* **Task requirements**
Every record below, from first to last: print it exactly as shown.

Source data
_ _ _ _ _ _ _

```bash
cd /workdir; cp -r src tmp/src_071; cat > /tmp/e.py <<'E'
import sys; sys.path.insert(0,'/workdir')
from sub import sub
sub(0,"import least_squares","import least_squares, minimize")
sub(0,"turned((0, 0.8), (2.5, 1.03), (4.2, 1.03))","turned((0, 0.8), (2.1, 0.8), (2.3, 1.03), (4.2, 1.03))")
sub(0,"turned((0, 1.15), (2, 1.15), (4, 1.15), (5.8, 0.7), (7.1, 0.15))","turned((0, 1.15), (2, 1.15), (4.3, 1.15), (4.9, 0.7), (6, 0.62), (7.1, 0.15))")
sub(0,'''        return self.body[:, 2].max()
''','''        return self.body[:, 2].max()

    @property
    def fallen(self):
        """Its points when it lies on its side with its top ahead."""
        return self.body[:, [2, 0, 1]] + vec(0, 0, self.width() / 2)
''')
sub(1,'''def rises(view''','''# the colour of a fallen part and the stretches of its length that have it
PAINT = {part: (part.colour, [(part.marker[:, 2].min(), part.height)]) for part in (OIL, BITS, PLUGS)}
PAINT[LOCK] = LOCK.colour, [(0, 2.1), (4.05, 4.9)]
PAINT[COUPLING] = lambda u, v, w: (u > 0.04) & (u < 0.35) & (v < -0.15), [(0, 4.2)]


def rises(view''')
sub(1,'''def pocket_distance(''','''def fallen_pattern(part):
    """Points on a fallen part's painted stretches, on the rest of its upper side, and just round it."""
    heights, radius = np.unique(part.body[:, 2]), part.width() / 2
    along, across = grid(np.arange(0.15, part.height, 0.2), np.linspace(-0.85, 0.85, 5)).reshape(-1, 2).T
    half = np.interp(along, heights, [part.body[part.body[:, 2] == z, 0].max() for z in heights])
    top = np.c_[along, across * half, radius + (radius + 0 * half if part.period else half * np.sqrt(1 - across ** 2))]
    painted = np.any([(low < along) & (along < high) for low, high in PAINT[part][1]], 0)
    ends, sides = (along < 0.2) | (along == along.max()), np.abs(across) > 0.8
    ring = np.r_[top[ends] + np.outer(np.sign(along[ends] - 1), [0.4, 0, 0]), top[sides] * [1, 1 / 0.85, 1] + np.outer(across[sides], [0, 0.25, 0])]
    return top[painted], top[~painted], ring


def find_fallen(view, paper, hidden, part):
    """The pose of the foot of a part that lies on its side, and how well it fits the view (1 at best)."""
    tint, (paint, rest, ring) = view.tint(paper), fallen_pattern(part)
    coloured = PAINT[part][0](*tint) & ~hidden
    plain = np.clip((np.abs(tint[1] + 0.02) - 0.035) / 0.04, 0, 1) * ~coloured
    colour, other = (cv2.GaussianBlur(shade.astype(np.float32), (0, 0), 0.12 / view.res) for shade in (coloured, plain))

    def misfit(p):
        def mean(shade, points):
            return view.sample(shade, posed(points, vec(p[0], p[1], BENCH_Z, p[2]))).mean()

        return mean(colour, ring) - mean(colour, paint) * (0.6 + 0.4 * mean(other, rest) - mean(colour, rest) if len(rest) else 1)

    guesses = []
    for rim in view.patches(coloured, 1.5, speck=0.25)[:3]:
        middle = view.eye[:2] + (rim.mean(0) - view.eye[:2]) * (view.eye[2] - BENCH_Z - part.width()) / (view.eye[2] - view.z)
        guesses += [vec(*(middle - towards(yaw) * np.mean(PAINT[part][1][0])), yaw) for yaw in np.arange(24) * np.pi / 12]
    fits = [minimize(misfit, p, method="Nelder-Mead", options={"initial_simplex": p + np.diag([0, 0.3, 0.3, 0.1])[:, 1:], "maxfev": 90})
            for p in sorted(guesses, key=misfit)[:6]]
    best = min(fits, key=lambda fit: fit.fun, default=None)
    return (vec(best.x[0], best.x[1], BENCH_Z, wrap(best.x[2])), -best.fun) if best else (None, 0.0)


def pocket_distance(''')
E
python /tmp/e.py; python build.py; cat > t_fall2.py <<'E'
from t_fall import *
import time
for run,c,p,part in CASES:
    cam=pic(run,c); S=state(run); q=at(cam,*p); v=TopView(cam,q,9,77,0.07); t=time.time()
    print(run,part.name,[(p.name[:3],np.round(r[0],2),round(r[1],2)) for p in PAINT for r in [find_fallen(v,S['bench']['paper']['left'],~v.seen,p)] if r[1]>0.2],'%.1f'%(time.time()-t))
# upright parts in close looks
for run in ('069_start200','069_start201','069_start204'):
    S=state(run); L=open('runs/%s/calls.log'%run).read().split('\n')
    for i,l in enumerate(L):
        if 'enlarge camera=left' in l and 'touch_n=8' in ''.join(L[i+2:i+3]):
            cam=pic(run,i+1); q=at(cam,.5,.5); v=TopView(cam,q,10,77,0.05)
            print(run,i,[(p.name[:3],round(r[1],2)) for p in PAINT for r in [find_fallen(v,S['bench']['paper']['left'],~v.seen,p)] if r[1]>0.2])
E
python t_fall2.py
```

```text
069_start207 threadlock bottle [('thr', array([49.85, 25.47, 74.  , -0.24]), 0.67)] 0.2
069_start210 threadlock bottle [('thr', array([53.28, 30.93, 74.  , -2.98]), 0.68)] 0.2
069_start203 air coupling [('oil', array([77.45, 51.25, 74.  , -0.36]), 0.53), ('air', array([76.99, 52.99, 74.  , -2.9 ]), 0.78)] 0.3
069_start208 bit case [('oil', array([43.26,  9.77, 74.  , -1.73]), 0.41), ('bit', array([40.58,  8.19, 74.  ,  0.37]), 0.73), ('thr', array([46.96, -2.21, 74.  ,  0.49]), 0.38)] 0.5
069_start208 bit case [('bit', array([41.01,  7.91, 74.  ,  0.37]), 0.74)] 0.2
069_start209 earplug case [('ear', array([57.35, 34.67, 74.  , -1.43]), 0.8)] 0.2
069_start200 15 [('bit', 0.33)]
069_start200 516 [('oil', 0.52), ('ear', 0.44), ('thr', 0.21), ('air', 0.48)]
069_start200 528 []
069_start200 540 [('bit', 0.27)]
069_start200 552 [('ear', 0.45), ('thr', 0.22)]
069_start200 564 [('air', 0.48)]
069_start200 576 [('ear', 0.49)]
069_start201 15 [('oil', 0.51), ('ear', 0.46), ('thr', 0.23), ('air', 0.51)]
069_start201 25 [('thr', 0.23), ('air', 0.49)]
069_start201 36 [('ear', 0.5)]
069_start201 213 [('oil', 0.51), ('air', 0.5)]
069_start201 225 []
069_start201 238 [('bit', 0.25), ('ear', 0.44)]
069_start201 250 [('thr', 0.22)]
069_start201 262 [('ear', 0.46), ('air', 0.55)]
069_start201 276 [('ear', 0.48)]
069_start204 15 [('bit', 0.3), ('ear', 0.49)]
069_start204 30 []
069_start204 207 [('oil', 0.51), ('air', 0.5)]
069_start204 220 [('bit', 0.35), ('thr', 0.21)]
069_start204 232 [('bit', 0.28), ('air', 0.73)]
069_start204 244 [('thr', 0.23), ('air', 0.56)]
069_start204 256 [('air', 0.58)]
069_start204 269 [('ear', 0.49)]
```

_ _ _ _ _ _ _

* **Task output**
```bash
cd /workdir; cp -r src tmp/src_071; cat > /tmp/e.py <<'E'
import sys; sys.path.insert(0,'/workdir')
from sub import sub
sub(0,"import least_squares","import least_squares, minimize")
sub(0,"turned((0, 0.8), (2.5, 1.03), (4.2, 1.03))","turned((0, 0.8), (2.1, 0.8), (2.3, 1.03), (4.2, 1.03))")
sub(0,"turned((0, 1.15), (2, 1.15), (4, 1.15), (5.8, 0.7), (7.1, 0.15))","turned((0, 1.15), (2, 1.15), (4.3, 1.15), (4.9, 0.7), (6, 0.62), (7.1, 0.15))")
sub(0,'''        return self.body[:, 2].max()
''','''        return self.body[:, 2].max()

    @property
    def fallen(self):
        """Its points when it lies on its side with its top ahead."""
        return self.body[:, [2, 0, 1]] + vec(0, 0, self.width() / 2)
''')
sub(1,'''def rises(view''','''# the colour of a fallen part and the stretches of its length that have it
PAINT = {part: (part.colour, [(part.marker[:, 2].min(), part.height)]) for part in (OIL, BITS, PLUGS)}
PAINT[LOCK] = LOCK.colour, [(0, 2.1), (4.05, 4.9)]
PAINT[COUPLING] = lambda u, v, w: (u > 0.04) & (u < 0.35) & (v < -0.15), [(0, 4.2)]


def rises(view''')
sub(1,'''def pocket_distance(''','''def fallen_pattern(part):
    """Points on a fallen part's painted stretches, on the rest of its upper side, and just round it."""
    heights, radius = np.unique(part.body[:, 2]), part.width() / 2
    along, across = grid(np.arange(0.15, part.height, 0.2), np.linspace(-0.85, 0.85, 5)).reshape(-1, 2).T
    half = np.interp(along, heights, [part.body[part.body[:, 2] == z, 0].max() for z in heights])
    top = np.c_[along, across * half, radius + (radius + 0 * half if part.period else half * np.sqrt(1 - across ** 2))]
    painted = np.any([(low < along) & (along < high) for low, high in PAINT[part][1]], 0)
    ends, sides = (along < 0.2) | (along == along.max()), np.abs(across) > 0.8
    ring = np.r_[top[ends] + np.outer(np.sign(along[ends] - 1), [0.4, 0, 0]), top[sides] * [1, 1 / 0.85, 1] + np.outer(across[sides], [0, 0.25, 0])]
    return top[painted], top[~painted], ring


def find_fallen(view, paper, hidden, part):
    """The pose of the foot of a part that lies on its side, and how well it fits the view (1 at best)."""
    tint, (paint, rest, ring) = view.tint(paper), fallen_pattern(part)
    coloured = PAINT[part][0](*tint) & ~hidden
    plain = np.clip((np.abs(tint[1] + 0.02) - 0.035) / 0.04, 0, 1) * ~coloured
    colour, other = (cv2.GaussianBlur(shade.astype(np.float32), (0, 0), 0.12 / view.res) for shade in (coloured, plain))

    def misfit(p):
        def mean(shade, points):
            return view.sample(shade, posed(points, vec(p[0], p[1], BENCH_Z, p[2]))).mean()

        return mean(colour, ring) - mean(colour, paint) * (0.6 + 0.4 * mean(other, rest) - mean(colour, rest) if len(rest) else 1)

    guesses = []
    for rim in view.patches(coloured, 1.5, speck=0.25)[:3]:
        middle = view.eye[:2] + (rim.mean(0) - view.eye[:2]) * (view.eye[2] - BENCH_Z - part.width()) / (view.eye[2] - view.z)
        guesses += [vec(*(middle - towards(yaw) * np.mean(PAINT[part][1][0])), yaw) for yaw in np.arange(24) * np.pi / 12]
    fits = [minimize(misfit, p, method="Nelder-Mead", options={"initial_simplex": p + np.diag([0, 0.3, 0.3, 0.1])[:, 1:], "maxfev": 90})
            for p in sorted(guesses, key=misfit)[:6]]
    best = min(fits, key=lambda fit: fit.fun, default=None)
    return (vec(best.x[0], best.x[1], BENCH_Z, wrap(best.x[2])), -best.fun) if best else (None, 0.0)


def pocket_distance(''')
E
python /tmp/e.py; python build.py; cat > t_fall2.py <<'E'
from t_fall import *
import time
for run,c,p,part in CASES:
    cam=pic(run,c); S=state(run); q=at(cam,*p); v=TopView(cam,q,9,77,0.07); t=time.time()
    print(run,part.name,[(p.name[:3],np.round(r[0],2),round(r[1],2)) for p in PAINT for r in [find_fallen(v,S['bench']['paper']['left'],~v.seen,p)] if r[1]>0.2],'%.1f'%(time.time()-t))
# upright parts in close looks
for run in ('069_start200','069_start201','069_start204'):
    S=state(run); L=open('runs/%s/calls.log'%run).read().split('\n')
    for i,l in enumerate(L):
        if 'enlarge camera=left' in l and 'touch_n=8' in ''.join(L[i+2:i+3]):
            cam=pic(run,i+1); q=at(cam,.5,.5); v=TopView(cam,q,10,77,0.05)
            print(run,i,[(p.name[:3],round(r[1],2)) for p in PAINT for r in [find_fallen(v,S['bench']['paper']['left'],~v.seen,p)] if r[1]>0.2])
E
python t_fall2.py
```

```text
069_start207 threadlock bottle [('thr', array([49.85, 25.47, 74.  , -0.24]), 0.67)] 0.2
069_start210 threadlock bottle [('thr', array([53.28, 30.93, 74.  , -2.98]), 0.68)] 0.2
069_start203 air coupling [('oil', array([77.45, 51.25, 74.  , -0.36]), 0.53), ('air', array([76.99, 52.99, 74.  , -2.9 ]), 0.78)] 0.3
069_start208 bit case [('oil', array([43.26,  9.77, 74.  , -1.73]), 0.41), ('bit', array([40.58,  8.19, 74.  ,  0.37]), 0.73), ('thr', array([46.96, -2.21, 74.  ,  0.49]), 0.38)] 0.5
069_start208 bit case [('bit', array([41.01,  7.91, 74.  ,  0.37]), 0.74)] 0.2
069_start209 earplug case [('ear', array([57.35, 34.67, 74.  , -1.43]), 0.8)] 0.2
069_start200 15 [('bit', 0.33)]
069_start200 516 [('oil', 0.52), ('ear', 0.44), ('thr', 0.21), ('air', 0.48)]
069_start200 528 []
069_start200 540 [('bit', 0.27)]
069_start200 552 [('ear', 0.45), ('thr', 0.22)]
069_start200 564 [('air', 0.48)]
069_start200 576 [('ear', 0.49)]
069_start201 15 [('oil', 0.51), ('ear', 0.46), ('thr', 0.23), ('air', 0.51)]
069_start201 25 [('thr', 0.23), ('air', 0.49)]
069_start201 36 [('ear', 0.5)]
069_start201 213 [('oil', 0.51), ('air', 0.5)]
069_start201 225 []
069_start201 238 [('bit', 0.25), ('ear', 0.44)]
069_start201 250 [('thr', 0.22)]
069_start201 262 [('ear', 0.46), ('air', 0.55)]
069_start201 276 [('ear', 0.48)]
069_start204 15 [('bit', 0.3), ('ear', 0.49)]
069_start204 30 []
069_start204 207 [('oil', 0.51), ('air', 0.5)]
069_start204 220 [('bit', 0.35), ('thr', 0.21)]
069_start204 232 [('bit', 0.28), ('air', 0.73)]
069_start204 244 [('thr', 0.23), ('air', 0.56)]
069_start204 256 [('air', 0.58)]
069_start204 269 [('ear', 0.49)]
```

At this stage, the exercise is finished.